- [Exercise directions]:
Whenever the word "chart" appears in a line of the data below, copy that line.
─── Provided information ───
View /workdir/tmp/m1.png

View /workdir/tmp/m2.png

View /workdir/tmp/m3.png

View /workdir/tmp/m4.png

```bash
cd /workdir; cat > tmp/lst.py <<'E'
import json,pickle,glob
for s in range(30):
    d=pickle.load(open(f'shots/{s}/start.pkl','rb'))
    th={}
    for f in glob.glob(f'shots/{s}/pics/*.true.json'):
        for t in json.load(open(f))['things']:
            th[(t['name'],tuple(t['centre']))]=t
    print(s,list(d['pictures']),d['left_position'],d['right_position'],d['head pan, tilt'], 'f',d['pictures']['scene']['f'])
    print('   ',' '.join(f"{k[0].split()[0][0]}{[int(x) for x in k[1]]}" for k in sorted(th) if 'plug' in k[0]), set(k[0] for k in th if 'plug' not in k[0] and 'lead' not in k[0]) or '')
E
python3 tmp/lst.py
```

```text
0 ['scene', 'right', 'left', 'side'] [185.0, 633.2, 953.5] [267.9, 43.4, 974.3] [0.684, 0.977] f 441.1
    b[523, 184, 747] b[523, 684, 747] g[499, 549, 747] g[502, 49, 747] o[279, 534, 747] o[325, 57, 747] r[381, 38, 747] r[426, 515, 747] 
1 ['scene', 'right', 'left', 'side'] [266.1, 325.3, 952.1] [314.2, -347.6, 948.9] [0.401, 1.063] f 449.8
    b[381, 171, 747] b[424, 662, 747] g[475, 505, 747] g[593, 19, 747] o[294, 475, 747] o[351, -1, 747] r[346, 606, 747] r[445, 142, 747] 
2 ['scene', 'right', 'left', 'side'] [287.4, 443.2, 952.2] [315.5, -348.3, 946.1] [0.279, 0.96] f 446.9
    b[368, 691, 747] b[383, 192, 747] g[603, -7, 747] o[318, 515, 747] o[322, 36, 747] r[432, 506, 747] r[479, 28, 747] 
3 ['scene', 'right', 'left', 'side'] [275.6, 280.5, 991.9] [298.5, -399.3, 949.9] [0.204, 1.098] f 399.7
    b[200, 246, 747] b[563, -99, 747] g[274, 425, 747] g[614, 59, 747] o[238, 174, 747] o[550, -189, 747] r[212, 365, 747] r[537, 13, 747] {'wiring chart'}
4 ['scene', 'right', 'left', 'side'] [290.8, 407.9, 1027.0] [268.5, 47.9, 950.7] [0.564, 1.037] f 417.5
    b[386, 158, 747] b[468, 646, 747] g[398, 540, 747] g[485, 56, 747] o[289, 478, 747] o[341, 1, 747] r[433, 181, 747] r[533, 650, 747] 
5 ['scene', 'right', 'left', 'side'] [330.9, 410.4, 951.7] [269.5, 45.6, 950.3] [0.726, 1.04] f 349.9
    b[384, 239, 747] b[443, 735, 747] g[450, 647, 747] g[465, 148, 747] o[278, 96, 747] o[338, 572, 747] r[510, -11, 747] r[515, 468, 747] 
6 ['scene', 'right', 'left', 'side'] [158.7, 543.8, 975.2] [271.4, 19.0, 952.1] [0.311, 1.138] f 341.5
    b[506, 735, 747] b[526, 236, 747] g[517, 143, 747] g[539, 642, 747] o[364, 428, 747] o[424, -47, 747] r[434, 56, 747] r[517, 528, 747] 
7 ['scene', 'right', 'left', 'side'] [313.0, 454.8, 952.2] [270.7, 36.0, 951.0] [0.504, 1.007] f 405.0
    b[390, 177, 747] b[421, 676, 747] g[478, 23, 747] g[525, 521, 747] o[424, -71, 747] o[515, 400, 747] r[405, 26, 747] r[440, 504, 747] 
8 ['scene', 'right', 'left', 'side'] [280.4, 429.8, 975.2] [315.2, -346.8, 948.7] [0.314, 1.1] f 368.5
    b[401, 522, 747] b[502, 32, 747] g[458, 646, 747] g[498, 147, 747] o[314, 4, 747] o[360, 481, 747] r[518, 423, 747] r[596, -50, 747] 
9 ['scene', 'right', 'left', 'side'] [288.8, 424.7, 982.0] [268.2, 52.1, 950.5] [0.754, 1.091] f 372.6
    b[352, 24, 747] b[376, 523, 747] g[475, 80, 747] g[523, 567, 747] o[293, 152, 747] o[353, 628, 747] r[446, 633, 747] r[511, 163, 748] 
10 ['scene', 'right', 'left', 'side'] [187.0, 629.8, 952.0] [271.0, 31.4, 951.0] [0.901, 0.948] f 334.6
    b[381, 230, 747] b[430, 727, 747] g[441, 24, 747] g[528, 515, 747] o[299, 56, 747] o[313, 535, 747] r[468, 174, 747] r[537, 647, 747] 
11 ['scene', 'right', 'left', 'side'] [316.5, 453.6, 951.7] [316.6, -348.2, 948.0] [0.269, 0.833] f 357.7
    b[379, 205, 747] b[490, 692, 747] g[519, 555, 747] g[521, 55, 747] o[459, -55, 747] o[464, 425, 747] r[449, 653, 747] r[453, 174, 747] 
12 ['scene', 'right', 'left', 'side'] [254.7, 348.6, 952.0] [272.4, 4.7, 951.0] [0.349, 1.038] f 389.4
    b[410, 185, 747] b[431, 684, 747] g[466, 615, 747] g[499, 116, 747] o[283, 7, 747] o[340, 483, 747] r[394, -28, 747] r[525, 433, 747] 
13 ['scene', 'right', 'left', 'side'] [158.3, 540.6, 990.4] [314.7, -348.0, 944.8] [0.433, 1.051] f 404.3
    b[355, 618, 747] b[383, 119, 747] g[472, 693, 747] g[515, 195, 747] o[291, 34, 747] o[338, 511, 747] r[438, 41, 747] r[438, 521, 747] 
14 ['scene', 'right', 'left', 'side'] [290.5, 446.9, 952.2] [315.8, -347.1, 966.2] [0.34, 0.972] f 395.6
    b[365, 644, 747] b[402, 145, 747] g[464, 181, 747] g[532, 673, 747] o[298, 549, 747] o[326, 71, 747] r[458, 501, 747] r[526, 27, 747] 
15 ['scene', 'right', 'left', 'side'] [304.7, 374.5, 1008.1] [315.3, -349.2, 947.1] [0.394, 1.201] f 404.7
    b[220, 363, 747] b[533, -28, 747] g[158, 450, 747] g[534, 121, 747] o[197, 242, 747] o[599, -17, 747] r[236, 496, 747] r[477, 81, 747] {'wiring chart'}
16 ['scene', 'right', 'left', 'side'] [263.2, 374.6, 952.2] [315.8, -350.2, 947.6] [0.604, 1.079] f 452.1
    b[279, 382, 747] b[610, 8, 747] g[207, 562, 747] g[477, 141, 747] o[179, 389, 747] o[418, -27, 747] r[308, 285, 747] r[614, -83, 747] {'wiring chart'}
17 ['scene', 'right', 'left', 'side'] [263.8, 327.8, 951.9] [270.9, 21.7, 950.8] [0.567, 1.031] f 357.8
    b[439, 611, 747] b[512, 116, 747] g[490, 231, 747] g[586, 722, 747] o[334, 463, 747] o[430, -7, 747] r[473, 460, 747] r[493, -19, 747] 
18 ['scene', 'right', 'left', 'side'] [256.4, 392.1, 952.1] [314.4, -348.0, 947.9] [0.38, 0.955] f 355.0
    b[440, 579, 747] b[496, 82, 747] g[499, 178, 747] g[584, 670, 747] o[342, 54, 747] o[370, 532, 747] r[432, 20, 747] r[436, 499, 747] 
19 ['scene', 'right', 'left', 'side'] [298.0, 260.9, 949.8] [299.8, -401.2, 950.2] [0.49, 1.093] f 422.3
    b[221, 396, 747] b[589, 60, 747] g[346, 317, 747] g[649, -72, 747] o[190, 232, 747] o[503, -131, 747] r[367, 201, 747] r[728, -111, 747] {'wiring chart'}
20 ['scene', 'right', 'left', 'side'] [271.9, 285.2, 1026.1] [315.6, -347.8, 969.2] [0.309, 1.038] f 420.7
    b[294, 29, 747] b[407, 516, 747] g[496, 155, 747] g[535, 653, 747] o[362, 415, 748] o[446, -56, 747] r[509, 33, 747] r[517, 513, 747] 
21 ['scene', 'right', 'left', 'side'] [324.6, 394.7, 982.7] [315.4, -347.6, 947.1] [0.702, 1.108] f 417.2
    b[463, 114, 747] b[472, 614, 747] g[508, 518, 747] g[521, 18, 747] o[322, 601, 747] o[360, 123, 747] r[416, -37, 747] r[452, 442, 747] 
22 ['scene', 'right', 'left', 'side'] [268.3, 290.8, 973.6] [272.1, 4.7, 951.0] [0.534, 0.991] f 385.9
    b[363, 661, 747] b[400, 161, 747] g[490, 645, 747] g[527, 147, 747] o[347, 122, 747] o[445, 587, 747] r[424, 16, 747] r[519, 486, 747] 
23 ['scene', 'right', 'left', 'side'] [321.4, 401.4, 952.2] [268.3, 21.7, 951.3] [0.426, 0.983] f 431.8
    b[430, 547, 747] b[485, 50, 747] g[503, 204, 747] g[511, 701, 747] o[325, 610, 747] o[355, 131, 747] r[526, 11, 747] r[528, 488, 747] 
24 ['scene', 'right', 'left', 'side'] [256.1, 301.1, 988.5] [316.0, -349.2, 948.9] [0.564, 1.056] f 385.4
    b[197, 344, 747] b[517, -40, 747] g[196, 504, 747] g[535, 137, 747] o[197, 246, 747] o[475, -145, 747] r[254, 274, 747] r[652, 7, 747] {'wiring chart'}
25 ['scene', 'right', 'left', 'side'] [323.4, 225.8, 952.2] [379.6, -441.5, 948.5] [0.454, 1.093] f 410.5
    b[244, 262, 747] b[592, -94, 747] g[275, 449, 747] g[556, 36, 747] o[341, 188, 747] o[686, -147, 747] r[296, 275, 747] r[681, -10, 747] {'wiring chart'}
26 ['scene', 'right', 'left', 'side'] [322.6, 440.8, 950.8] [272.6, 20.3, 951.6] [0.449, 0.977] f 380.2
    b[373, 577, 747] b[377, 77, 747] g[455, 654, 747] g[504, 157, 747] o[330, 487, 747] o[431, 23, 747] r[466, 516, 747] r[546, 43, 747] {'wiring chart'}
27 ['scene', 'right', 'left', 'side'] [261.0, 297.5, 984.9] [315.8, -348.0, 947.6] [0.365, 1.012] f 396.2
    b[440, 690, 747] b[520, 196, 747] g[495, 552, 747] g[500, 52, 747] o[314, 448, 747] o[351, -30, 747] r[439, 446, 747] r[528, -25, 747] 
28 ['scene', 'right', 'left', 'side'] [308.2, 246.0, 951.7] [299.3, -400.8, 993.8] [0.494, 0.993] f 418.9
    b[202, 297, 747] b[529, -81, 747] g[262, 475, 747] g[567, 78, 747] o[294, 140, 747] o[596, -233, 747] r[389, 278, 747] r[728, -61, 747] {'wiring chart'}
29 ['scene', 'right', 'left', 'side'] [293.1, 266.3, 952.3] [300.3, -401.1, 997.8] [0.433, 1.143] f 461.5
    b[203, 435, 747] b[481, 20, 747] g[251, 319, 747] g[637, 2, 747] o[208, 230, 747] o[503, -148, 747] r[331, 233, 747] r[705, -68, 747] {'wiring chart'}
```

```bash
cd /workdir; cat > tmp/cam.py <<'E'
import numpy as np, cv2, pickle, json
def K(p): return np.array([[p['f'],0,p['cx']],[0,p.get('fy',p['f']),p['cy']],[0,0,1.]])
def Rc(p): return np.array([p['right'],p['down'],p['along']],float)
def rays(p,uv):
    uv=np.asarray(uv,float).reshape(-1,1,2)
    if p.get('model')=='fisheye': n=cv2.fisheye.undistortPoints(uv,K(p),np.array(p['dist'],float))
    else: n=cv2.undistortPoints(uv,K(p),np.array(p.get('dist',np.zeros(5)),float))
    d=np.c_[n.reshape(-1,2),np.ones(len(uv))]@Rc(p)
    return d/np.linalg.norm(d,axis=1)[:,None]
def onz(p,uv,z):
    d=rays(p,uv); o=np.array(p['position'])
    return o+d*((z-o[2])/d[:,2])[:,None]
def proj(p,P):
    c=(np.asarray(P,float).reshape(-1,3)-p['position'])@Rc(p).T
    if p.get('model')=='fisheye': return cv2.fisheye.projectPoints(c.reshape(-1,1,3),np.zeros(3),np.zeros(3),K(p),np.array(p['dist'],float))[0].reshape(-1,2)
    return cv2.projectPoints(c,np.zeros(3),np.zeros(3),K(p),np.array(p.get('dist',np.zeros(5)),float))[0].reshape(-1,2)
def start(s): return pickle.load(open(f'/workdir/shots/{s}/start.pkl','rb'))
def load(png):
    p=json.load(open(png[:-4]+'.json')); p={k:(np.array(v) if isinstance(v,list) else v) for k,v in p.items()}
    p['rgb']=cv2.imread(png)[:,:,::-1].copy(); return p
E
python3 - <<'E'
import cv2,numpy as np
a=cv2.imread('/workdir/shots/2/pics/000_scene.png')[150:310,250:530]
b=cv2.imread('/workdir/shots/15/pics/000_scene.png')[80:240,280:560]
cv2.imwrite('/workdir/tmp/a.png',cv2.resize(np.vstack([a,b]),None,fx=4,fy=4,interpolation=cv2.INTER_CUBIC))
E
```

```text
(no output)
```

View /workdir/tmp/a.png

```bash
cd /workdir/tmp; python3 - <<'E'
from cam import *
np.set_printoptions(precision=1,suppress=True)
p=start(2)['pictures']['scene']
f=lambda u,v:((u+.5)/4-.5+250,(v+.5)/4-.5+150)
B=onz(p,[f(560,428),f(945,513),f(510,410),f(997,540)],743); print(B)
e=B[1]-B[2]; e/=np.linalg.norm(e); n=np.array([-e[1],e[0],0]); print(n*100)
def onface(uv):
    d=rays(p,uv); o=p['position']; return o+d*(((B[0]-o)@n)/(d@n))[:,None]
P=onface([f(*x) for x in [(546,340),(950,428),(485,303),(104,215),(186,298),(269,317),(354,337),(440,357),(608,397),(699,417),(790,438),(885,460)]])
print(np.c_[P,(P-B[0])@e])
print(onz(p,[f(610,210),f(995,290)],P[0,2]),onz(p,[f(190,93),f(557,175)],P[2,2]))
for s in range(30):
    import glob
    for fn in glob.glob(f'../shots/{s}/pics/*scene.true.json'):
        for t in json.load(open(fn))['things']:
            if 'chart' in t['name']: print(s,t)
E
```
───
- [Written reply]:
    b[200, 246, 747] b[563, -99, 747] g[274, 425, 747] g[614, 59, 747] o[238, 174, 747] o[550, -189, 747] r[212, 365, 747] r[537, 13, 747] {'wiring chart'}
    b[220, 363, 747] b[533, -28, 747] g[158, 450, 747] g[534, 121, 747] o[197, 242, 747] o[599, -17, 747] r[236, 496, 747] r[477, 81, 747] {'wiring chart'}
    b[279, 382, 747] b[610, 8, 747] g[207, 562, 747] g[477, 141, 747] o[179, 389, 747] o[418, -27, 747] r[308, 285, 747] r[614, -83, 747] {'wiring chart'}
    b[221, 396, 747] b[589, 60, 747] g[346, 317, 747] g[649, -72, 747] o[190, 232, 747] o[503, -131, 747] r[367, 201, 747] r[728, -111, 747] {'wiring chart'}
    b[197, 344, 747] b[517, -40, 747] g[196, 504, 747] g[535, 137, 747] o[197, 246, 747] o[475, -145, 747] r[254, 274, 747] r[652, 7, 747] {'wiring chart'}
    b[244, 262, 747] b[592, -94, 747] g[275, 449, 747] g[556, 36, 747] o[341, 188, 747] o[686, -147, 747] r[296, 275, 747] r[681, -10, 747] {'wiring chart'}
    b[373, 577, 747] b[377, 77, 747] g[455, 654, 747] g[504, 157, 747] o[330, 487, 747] o[431, 23, 747] r[466, 516, 747] r[546, 43, 747] {'wiring chart'}
    b[202, 297, 747] b[529, -81, 747] g[262, 475, 747] g[567, 78, 747] o[294, 140, 747] o[596, -233, 747] r[389, 278, 747] r[728, -61, 747] {'wiring chart'}
    b[203, 435, 747] b[481, 20, 747] g[251, 319, 747] g[637, 2, 747] o[208, 230, 747] o[503, -148, 747] r[331, 233, 747] r[705, -68, 747] {'wiring chart'}
            if 'chart' in t['name']: print(s,t)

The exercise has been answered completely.